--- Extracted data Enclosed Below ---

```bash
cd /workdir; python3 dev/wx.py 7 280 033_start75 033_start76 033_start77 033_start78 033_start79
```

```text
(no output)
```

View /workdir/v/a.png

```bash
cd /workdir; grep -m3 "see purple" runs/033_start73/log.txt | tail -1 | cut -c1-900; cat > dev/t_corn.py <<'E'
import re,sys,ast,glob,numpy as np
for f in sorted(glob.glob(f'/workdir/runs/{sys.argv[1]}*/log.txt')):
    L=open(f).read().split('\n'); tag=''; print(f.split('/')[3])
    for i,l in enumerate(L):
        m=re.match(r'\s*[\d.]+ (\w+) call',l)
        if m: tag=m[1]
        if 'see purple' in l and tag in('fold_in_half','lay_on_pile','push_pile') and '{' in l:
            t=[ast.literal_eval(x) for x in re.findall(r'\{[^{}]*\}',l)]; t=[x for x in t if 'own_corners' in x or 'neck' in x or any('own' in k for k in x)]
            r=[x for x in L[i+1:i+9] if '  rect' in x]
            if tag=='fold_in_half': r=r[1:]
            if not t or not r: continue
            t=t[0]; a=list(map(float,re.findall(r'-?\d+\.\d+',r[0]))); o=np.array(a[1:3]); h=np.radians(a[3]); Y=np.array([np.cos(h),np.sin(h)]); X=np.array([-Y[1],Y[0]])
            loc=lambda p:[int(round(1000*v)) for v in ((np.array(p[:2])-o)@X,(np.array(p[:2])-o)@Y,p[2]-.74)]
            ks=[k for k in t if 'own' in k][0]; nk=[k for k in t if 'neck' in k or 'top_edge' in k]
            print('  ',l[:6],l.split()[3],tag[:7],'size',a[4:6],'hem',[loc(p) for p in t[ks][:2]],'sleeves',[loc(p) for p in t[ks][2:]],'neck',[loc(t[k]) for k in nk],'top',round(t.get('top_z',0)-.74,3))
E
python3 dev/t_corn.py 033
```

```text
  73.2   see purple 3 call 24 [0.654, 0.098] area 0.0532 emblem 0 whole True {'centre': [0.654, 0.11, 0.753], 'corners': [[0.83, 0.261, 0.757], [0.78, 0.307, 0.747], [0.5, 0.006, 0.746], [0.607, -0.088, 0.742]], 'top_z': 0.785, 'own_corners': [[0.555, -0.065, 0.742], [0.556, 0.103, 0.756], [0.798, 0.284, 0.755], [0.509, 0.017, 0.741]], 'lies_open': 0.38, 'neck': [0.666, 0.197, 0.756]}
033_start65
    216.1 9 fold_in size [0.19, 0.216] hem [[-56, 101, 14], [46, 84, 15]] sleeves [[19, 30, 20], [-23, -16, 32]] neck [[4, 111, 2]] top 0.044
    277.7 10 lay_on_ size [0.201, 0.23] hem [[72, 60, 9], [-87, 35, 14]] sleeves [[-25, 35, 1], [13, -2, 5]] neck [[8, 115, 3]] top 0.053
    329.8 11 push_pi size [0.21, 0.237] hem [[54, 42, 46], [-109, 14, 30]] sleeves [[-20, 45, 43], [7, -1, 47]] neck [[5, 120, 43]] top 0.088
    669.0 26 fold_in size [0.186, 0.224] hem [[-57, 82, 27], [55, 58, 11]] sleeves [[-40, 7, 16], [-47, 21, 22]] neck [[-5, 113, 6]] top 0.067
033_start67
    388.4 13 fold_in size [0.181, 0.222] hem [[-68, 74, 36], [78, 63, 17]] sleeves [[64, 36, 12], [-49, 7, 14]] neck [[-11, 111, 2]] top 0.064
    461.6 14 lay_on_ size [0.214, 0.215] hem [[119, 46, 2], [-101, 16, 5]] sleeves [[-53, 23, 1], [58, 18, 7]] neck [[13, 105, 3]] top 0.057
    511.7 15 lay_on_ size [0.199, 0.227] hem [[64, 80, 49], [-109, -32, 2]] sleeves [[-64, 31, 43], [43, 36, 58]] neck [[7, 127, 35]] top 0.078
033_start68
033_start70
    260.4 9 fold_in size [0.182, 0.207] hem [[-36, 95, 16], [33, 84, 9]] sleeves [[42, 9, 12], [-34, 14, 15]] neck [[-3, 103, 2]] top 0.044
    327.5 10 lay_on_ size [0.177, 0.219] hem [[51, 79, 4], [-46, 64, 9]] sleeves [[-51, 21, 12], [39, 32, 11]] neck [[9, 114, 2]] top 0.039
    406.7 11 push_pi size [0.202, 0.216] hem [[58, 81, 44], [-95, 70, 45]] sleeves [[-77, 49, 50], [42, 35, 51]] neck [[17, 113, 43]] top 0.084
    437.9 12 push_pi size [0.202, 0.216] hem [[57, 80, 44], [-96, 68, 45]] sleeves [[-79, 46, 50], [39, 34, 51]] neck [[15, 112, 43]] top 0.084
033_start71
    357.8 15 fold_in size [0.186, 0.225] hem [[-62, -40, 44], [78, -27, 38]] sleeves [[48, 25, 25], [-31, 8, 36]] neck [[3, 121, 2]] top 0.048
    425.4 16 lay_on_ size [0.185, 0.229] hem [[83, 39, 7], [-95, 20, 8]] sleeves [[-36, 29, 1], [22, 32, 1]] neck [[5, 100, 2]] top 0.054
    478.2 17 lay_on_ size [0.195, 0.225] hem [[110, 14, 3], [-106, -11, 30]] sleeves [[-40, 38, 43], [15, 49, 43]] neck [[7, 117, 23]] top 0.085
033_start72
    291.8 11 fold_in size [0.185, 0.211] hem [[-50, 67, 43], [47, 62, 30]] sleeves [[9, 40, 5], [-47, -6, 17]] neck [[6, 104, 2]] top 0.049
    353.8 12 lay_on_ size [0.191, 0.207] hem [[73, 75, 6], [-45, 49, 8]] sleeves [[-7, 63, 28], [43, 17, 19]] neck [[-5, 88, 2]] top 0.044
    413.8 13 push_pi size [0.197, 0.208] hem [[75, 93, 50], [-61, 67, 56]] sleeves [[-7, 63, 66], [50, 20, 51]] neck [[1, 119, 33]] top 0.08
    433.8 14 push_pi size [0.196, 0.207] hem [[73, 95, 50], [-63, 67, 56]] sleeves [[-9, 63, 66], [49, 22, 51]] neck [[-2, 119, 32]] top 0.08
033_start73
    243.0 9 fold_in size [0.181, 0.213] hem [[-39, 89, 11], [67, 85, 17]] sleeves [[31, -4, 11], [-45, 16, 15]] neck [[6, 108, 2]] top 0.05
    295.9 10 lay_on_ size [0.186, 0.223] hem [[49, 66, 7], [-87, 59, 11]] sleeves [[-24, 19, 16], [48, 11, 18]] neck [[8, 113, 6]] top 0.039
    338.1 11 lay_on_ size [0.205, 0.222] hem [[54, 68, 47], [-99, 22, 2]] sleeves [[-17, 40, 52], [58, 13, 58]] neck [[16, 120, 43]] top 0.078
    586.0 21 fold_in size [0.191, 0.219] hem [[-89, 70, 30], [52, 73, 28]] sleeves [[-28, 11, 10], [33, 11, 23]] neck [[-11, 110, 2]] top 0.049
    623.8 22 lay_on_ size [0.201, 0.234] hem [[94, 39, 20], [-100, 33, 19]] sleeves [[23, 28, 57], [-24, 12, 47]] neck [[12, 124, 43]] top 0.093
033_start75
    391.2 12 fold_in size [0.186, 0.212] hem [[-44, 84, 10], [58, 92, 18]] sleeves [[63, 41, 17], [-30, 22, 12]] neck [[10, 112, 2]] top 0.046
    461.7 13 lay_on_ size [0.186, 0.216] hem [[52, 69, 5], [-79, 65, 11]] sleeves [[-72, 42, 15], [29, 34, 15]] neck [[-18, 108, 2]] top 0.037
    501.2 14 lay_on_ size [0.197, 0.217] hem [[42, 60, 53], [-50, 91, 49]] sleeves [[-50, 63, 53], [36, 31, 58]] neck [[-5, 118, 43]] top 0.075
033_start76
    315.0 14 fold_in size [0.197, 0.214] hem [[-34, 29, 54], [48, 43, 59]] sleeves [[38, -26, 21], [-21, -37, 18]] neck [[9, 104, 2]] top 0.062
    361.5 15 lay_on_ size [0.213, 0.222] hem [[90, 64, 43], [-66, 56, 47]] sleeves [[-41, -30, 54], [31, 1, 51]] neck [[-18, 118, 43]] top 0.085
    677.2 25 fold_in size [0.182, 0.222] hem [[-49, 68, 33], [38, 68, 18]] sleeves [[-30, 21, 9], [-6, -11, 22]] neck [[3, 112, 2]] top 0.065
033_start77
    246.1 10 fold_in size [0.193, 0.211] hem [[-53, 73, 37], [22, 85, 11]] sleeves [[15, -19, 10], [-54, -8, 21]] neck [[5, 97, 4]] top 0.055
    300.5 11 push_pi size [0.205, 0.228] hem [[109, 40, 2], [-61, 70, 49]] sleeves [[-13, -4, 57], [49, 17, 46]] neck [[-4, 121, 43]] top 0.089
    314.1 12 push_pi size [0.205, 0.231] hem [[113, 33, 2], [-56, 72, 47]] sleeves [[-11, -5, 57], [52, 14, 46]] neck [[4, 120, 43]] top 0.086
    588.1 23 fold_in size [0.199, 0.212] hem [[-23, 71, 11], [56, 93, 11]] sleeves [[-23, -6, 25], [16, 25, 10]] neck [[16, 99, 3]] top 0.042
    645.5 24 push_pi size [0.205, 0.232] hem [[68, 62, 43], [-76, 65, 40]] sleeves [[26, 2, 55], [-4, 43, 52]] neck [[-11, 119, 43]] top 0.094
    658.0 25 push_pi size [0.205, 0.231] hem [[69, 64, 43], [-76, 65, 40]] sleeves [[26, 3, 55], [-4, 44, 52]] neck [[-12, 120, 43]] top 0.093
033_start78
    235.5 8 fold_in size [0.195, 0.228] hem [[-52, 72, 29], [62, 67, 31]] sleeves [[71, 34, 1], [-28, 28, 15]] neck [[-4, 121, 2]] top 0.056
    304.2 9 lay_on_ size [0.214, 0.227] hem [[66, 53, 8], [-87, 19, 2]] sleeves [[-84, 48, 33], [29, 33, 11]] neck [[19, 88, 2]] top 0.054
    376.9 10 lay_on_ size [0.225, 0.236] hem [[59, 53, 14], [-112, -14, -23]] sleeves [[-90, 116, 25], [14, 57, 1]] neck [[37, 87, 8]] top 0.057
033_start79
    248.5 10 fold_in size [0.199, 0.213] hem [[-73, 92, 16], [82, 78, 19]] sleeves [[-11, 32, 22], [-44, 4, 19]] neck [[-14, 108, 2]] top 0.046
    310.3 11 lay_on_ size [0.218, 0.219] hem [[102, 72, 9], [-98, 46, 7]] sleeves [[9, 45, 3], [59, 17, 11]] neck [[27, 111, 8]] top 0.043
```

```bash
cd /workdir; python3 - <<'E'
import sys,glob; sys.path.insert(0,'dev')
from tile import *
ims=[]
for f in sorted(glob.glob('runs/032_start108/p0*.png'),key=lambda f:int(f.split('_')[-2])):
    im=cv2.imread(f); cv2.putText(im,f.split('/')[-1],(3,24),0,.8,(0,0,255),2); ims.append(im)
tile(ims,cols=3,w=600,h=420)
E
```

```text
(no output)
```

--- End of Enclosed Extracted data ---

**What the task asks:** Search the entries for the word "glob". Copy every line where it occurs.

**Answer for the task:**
import re,sys,ast,glob,numpy as np
for f in sorted(glob.glob(f'/workdir/runs/{sys.argv[1]}*/log.txt')):
import sys,glob; sys.path.insert(0,'dev')
for f in sorted(glob.glob('runs/032_start108/p0*.png'),key=lambda f:int(f.split('_')[-2])):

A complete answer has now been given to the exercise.